Mas como a matéria e a mente podem influenciar-se mutuamente? Uma possibilidade é através do ato de observação que causa o colapso da função de estado na teoria quântica. Se a observação for feita repetidamente, o estado do sistema irá congelar. Chamado Efeito Quantum Zeno , foi demonstrado em laboratório .

Mesmo se alguém desconsiderar os relatos da criatividade como mera coincidência, o entendimento ôntico da realidade se torna problemático quando se introduz informações na mistura , como é feito extensivamente na física moderna. Isso ocorre porque a informação implica a existência de uma mente, cuja categoria se encontra fora do domínio da física.
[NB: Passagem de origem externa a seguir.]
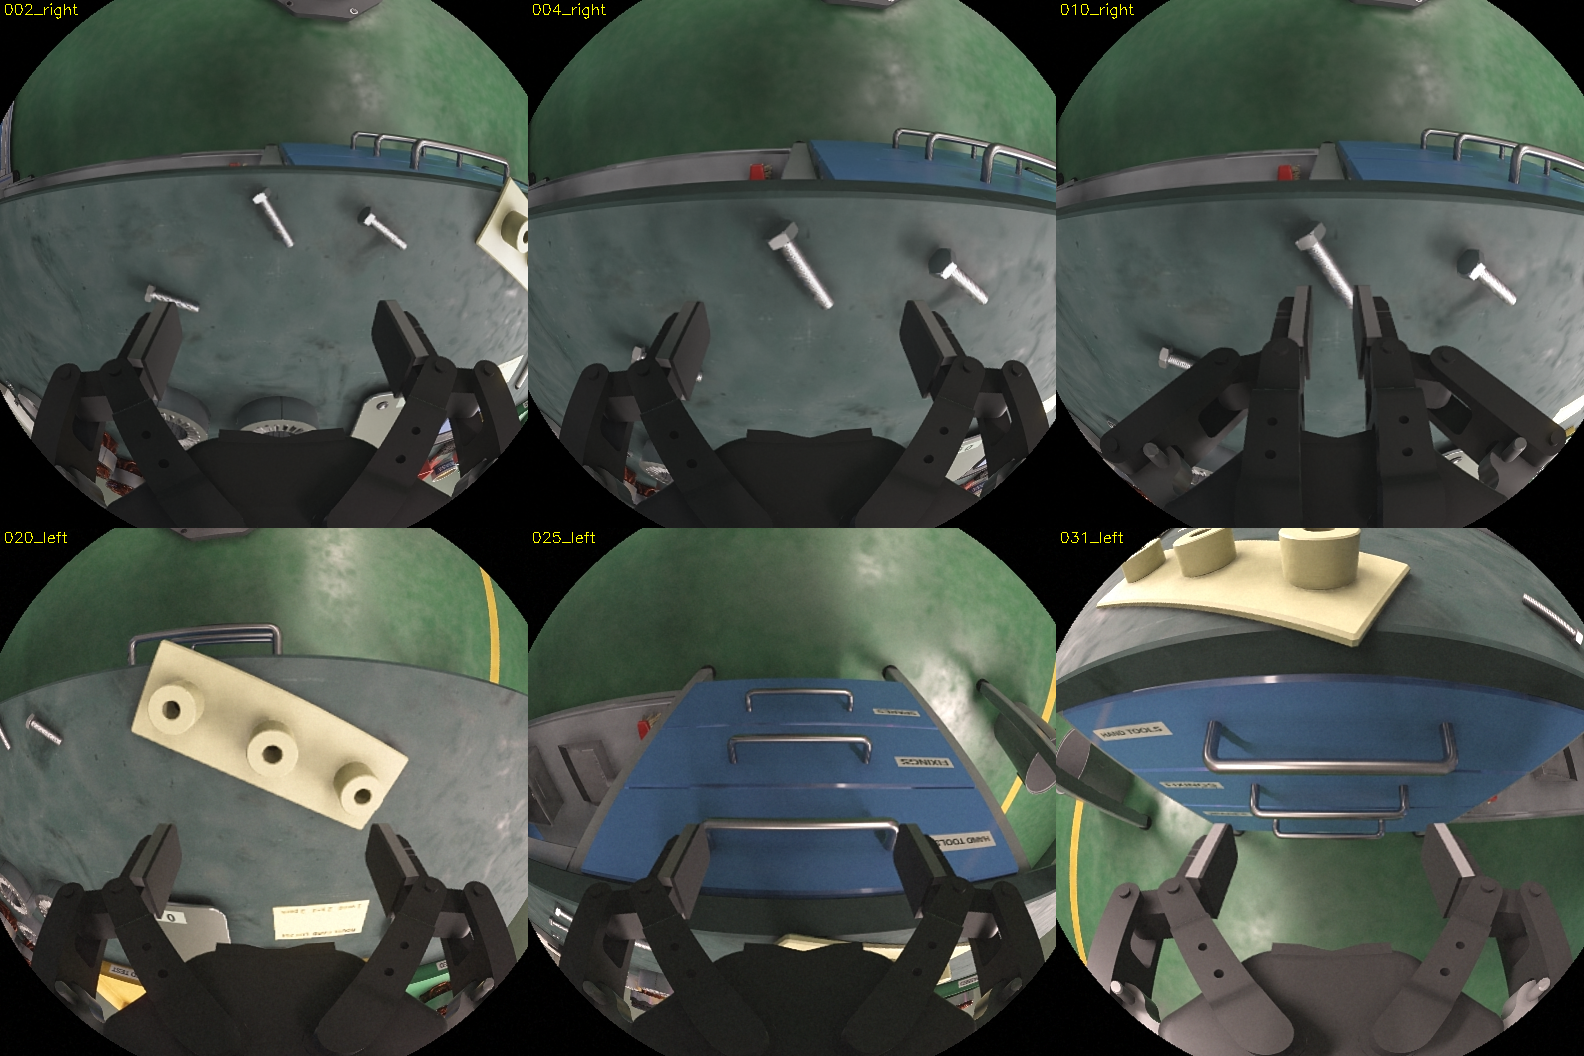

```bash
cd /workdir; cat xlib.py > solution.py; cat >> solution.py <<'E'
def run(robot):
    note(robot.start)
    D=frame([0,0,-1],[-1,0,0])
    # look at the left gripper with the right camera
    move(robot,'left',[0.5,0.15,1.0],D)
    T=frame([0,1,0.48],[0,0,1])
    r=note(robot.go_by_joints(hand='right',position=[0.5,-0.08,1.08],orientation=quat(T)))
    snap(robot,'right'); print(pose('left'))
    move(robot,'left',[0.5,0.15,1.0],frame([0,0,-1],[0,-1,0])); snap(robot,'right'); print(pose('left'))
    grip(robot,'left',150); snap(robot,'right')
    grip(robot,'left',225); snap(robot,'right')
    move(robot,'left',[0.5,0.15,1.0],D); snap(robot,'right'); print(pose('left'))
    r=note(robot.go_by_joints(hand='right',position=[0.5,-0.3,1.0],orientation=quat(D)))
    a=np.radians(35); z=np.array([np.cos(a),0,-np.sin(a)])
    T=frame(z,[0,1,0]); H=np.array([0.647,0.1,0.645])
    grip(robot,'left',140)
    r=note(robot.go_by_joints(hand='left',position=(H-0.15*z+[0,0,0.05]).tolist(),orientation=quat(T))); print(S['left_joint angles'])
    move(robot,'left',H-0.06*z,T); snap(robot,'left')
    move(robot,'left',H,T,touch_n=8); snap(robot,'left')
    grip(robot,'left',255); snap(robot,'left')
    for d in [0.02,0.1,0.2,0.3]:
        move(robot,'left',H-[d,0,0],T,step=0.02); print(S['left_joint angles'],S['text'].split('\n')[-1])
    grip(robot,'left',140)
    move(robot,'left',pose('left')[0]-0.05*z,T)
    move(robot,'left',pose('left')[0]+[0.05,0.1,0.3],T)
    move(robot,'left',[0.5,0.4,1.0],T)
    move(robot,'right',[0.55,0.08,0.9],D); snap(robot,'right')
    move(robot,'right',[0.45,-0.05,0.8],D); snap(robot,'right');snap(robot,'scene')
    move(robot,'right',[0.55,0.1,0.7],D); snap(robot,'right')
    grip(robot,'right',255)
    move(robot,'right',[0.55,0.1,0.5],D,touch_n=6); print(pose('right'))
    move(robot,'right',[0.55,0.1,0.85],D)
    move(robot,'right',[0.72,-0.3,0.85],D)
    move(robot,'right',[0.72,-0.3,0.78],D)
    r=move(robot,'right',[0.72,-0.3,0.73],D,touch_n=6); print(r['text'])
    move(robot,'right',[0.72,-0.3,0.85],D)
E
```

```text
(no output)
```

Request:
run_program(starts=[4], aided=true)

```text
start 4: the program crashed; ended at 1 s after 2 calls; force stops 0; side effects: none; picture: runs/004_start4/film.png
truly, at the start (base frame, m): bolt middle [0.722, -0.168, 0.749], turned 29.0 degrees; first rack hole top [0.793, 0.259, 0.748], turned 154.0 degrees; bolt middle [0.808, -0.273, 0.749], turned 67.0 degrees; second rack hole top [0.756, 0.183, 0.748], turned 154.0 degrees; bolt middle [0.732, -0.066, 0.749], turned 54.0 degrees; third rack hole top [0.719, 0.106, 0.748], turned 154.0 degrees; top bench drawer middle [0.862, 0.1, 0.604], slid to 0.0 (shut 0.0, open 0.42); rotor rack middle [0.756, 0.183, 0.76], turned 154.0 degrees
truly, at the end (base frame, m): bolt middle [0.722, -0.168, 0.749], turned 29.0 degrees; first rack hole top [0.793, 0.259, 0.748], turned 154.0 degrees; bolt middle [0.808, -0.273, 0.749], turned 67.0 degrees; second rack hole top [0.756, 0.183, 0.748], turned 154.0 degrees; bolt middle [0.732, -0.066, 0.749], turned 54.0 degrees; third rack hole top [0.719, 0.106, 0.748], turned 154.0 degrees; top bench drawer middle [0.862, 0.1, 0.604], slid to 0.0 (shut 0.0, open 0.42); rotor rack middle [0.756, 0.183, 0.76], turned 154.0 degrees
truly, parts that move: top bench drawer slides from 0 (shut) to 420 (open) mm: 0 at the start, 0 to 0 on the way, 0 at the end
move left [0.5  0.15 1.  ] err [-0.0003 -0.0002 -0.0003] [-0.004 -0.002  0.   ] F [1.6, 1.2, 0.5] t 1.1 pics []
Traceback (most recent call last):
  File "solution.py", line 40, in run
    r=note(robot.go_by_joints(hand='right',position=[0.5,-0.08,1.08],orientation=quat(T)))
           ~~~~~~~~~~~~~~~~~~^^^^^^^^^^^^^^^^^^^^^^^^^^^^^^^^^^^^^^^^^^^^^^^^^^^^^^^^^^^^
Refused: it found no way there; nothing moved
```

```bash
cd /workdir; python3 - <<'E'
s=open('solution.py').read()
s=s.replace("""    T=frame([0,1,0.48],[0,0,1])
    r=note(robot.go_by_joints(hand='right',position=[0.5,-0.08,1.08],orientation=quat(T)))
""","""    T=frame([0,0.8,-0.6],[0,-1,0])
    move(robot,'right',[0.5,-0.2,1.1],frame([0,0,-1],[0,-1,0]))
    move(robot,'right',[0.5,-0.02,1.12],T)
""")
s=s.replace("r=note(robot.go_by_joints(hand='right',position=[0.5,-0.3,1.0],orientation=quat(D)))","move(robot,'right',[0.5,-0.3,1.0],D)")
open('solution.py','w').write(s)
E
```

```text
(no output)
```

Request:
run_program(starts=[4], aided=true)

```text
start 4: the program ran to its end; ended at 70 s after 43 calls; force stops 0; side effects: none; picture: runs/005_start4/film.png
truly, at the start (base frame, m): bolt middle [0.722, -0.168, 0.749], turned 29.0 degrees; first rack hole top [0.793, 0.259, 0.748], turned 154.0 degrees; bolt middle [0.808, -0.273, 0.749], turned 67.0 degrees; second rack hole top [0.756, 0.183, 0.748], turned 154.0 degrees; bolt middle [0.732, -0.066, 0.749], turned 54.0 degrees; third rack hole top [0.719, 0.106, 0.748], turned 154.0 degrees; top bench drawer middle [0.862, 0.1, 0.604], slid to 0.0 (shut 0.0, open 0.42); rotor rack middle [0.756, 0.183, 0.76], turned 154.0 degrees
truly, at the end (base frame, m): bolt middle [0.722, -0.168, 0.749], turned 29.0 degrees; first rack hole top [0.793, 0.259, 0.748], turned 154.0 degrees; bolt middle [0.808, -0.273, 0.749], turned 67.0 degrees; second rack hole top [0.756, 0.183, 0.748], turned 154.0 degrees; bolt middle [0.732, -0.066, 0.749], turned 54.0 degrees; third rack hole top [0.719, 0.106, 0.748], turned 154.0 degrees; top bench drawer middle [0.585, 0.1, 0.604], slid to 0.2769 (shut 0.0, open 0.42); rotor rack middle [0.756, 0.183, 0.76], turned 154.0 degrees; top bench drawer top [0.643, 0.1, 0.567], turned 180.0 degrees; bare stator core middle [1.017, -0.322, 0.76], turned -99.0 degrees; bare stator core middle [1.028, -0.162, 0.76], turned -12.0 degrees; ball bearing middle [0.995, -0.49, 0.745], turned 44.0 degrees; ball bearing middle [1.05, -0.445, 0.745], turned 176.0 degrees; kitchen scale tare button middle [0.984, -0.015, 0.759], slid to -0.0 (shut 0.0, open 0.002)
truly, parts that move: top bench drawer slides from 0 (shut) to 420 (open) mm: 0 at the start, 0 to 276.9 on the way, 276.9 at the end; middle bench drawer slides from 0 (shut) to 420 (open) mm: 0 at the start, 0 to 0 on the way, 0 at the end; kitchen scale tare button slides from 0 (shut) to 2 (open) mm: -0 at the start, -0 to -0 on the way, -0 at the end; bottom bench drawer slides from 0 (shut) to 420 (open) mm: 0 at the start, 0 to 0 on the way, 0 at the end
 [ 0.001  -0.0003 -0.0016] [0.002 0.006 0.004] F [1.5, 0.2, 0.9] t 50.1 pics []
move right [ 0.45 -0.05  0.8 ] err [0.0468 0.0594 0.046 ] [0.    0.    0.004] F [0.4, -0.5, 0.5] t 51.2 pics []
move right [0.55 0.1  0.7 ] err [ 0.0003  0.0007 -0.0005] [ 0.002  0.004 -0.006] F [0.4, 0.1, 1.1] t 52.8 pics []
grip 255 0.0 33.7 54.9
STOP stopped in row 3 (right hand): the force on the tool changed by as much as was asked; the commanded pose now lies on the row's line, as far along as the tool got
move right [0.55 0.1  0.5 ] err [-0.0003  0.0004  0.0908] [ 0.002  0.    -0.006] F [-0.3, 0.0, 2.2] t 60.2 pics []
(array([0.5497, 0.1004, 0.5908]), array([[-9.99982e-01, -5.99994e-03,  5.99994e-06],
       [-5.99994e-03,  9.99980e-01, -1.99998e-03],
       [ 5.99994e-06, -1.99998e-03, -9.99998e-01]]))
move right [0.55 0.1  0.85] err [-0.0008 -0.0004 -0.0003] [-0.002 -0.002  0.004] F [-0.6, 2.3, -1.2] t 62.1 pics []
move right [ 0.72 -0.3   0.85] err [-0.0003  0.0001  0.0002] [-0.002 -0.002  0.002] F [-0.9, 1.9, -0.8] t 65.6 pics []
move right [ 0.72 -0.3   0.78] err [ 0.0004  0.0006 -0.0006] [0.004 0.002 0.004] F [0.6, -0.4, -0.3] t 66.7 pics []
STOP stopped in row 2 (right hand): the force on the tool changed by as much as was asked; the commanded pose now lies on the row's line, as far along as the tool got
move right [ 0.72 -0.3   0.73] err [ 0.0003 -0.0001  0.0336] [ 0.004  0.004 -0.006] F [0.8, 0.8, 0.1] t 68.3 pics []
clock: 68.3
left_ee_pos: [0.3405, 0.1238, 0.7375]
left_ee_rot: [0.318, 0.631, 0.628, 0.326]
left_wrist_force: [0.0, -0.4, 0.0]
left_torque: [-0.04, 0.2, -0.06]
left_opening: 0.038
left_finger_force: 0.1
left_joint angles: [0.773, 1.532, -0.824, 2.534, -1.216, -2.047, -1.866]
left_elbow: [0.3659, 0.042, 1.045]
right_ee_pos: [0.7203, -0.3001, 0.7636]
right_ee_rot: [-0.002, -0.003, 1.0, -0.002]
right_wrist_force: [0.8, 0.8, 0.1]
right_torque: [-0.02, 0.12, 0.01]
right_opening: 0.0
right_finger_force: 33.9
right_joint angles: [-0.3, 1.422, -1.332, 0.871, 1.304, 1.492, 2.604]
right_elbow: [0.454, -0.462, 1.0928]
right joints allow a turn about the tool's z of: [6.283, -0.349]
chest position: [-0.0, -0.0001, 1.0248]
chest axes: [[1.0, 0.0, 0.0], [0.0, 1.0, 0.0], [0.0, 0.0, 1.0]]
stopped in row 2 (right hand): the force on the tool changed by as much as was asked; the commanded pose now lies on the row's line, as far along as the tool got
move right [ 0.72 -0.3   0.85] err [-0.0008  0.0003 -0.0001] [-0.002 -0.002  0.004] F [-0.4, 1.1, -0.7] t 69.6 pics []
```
Informações ou entropia não podem ser reduzidas a operações locais por nenhum programa reducionista. Requer o uso de sinais derivados de propriedades globais e a capacidade de fazer escolhas, o que, por sua vez, implica agência. A entropia é uma medida de desordem e, em certas situações, pode ser medida pela temperatura. Foi assim que, depois de determinar os muitos estados diferentes associados a um buraco negro, Stephen Hawking conseguiu postular uma temperatura correspondente e falar de radiação a partir dela . Mas temperatura como entropia ou informação não pode ser associada a uma única partícula.

A informação em uma comunicação envolve duas coisas: primeiro, pontos em comum no vocabulário da comunicação entre as duas partes; e segundo, a capacidade de fazer escolhas. O vocabulário comum exige que os sinais abstratos subjacentes usados ​​pelas partes sejam compartilhados, o que enfatiza os aspectos sociais da comunicação.

Schrödinger, um dos criadores da teoria quântica, enfatizou a natureza epistêmica da função de estado. Ele enfatizou que “a consciência não pode ser explicada em termos físicos. Pois a consciência é absolutamente fundamental. Não pode ser explicado em termos de mais nada.

A idéia de consciência requer não apenas uma consciência das coisas, mas também a consciência de que alguém está consciente. Se a conscientização é algum tipo de medida, ela deve ter uma referência. Isso, por sua vez, coloca dois problemas: primeiro, qual é a referência para a conscientização; e, segundo, como a consciência escolhe entre várias possibilidades?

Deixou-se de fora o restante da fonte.